Open Doors: la cultura dà slancio allo sviluppo sostenibile

Continua anche nel 2021 la collaborazione della Direzione dello sviluppo e della cooperazione con Open Doors. Questa sezione del Locarno Film Festival sostiene registi e film che provengono dai Paesi dell’Est e del Sud del mondo. Alla base di questo partenariato quasi ventennale c’è un messaggio chiaro: la cultura è essenziale per lo sviluppo sostenibile. Uno sguardo dietro le quinte, tra Berna e Locarno, e tappa in Mongolia con l’alumna di Open Doors Uran Sainbileg.

In una sala alcuni giovani stanno lavorando a gruppi, seduti attorno a dei tavoli.

Alla base della collaborazione della DSC con Open Doors c’è la convinzione che il settore culturale sia un motore dello sviluppo sociale. © Locarno Film Festival

Si tiene dal 6 al 10 agosto l’edizione 2021 di Open Doors. Per il terzo e ultimo anno, è dedicata al panorama cinematografico del Sud-est asiatico e della Mongolia.

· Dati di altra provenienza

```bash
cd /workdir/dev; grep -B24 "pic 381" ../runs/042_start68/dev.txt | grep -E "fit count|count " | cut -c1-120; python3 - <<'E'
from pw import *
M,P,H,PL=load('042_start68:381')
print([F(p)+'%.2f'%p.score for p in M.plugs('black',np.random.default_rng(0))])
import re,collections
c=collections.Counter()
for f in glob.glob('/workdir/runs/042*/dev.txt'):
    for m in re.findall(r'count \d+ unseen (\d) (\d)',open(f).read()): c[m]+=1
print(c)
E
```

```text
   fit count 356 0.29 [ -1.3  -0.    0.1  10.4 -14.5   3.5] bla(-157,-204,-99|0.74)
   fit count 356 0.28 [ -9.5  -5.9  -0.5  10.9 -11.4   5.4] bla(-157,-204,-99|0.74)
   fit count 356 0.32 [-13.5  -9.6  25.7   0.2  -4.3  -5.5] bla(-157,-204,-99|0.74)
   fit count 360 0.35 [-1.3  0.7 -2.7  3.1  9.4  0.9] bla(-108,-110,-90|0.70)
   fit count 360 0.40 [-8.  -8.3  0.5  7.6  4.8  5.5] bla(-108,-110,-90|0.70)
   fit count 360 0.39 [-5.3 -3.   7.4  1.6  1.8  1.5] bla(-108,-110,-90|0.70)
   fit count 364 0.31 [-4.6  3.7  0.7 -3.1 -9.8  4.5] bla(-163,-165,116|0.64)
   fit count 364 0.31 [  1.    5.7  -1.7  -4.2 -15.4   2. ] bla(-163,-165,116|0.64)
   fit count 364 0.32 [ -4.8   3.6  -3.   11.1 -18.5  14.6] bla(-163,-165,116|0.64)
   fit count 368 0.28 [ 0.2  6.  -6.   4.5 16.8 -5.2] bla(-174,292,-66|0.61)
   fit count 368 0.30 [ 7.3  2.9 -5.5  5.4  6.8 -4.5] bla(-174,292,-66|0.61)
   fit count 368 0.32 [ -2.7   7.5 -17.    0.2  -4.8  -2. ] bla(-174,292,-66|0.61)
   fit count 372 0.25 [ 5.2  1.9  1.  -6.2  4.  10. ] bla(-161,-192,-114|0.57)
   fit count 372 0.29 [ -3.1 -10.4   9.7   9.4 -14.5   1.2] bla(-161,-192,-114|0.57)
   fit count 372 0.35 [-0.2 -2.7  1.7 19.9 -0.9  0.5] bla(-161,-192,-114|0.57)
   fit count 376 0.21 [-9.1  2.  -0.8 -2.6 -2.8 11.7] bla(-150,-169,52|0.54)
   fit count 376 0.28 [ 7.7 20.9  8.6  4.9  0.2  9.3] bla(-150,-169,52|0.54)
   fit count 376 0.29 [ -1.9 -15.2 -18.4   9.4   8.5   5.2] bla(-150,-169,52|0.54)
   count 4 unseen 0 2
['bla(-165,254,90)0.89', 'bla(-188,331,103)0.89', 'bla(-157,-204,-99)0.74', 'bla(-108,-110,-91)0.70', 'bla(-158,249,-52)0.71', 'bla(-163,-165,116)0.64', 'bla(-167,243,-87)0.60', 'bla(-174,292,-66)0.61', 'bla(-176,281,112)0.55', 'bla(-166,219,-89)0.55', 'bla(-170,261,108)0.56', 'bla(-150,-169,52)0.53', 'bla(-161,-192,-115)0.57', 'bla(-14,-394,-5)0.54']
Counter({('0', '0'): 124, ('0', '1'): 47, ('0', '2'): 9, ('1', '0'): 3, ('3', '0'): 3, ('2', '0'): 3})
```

Per gli operatori culturali provenienti da questi Paesi è spesso difficile accedere a una rete internazionale con i loro progetti, che stentano quindi a essere diffusi e conosciuti. E con loro, anche i messaggi e le tematiche che vogliono portare al pubblico. Open Doors risponde a questa esigenza, attirando l’attenzione internazionale su registi, registe e film che provengono da questi Paesi e fornendo una formazione e una piattaforma di scambio che supera i confini nazionali. Le sinergie con i programmi della Direzione dello sviluppo e della cooperazione (DSC) in questi stessi Paesi sono forti. Alla base della collaborazione c’è la convinzione che il settore culturale sia un motore forte dello sviluppo sociale: porta a una maggiore inclusione della popolazione nei dibattiti, a nuove idee e a una maggiore partecipazione politica. Prima tappa a Berna, per capire meglio gli scopi della collaborazione.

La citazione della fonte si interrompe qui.